Berry v. Fox
704 F. App'x 789
| 10th Cir. | 2017Background
- Duane Berry was indicted in the Eastern District of Michigan under 18 U.S.C. § 1038 for perpetrating false information and hoaxes.
- The Michigan district court found Berry suffered a mental disease rendering him unable to assist in his defense and committed him to the Attorney General for hospitalization to determine competency.
- While confined at the Federal Transfer Center (FTC) in Oklahoma City, Berry filed a 28 U.S.C. § 2241 habeas petition challenging his federal commitment.
- Before the district court ruled, Berry was transferred to a Michigan county jail; he maintained the transfer was temporary and sought return to federal custody to pursue his challenge.
- The magistrate judge recommended dismissal without prejudice as moot because Berry was no longer in Bureau of Prisons custody and the court could not grant effectual relief to the FTC warden; the district court adopted that recommendation.
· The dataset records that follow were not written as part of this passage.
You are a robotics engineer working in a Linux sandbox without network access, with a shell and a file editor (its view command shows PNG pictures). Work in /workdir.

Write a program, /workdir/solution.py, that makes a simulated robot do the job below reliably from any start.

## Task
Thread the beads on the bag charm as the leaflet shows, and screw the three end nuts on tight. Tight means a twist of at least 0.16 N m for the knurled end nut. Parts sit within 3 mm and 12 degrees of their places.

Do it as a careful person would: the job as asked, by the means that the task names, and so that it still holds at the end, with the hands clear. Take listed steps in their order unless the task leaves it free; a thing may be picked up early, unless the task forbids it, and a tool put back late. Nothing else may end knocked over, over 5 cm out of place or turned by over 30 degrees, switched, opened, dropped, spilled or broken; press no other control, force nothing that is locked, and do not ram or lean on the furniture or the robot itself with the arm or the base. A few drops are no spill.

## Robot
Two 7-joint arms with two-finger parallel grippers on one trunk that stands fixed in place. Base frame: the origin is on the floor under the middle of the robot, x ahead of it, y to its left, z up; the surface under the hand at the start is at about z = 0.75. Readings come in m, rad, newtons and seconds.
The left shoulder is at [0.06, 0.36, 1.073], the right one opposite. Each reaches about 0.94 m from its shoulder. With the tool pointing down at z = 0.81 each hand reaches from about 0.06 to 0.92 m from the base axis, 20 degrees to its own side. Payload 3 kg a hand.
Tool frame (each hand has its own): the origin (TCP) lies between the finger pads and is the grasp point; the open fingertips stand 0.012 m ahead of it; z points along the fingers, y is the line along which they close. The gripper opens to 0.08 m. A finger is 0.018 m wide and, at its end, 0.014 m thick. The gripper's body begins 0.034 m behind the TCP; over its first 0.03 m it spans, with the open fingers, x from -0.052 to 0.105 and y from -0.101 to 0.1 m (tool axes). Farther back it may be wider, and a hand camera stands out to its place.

- The Tenth Circuit affirmed the dismissal without prejudice, agreeing that transfer to state custody rendered the federal habeas petition moot and denying pending requests for judicial notice.
Issues
| Issue | Plaintiff's Argument | Defendant's Argument | Held |
|---|---|---|---|
| Mootness of § 2241 petition after transfer | Berry: transfer to state custody was temporary; district court retains jurisdiction and can order return to federal custody so he can pursue his claim | Respondent: transfer to state custody means court cannot provide effectual relief to federal warden; petition is moot | Petition is moot after transfer to state custody; dismissal without prejudice affirmed |
| Need for certificate of appealability | Berry: appeal challenges jurisdiction/transfer and need not show COA | Respondent: implicit that COA not required | Court: COA not required for this construction; appeal proceeds without COA |
| Jurisdiction under § 2241 | Berry: district court had jurisdiction when petition filed at FTC | Respondent: jurisdiction attaches where confined when filed but effectual relief is required | Court: jurisdiction initially attached but mootness defeats relief once transferred |
| Due process claim regarding removal | Berry: removal violated Fifth Amendment due process | Respondent: transfer removed possibility of injunctive relief on federal custody | Court: did not reach merits; dismissal for mootness prevented adjudication of due process claim |
Key Cases Cited
- Griffin v. Kastner, [citation="507 F. App'x 801"] (10th Cir.) (transfer to nonfederal custody can render federal habeas petition moot)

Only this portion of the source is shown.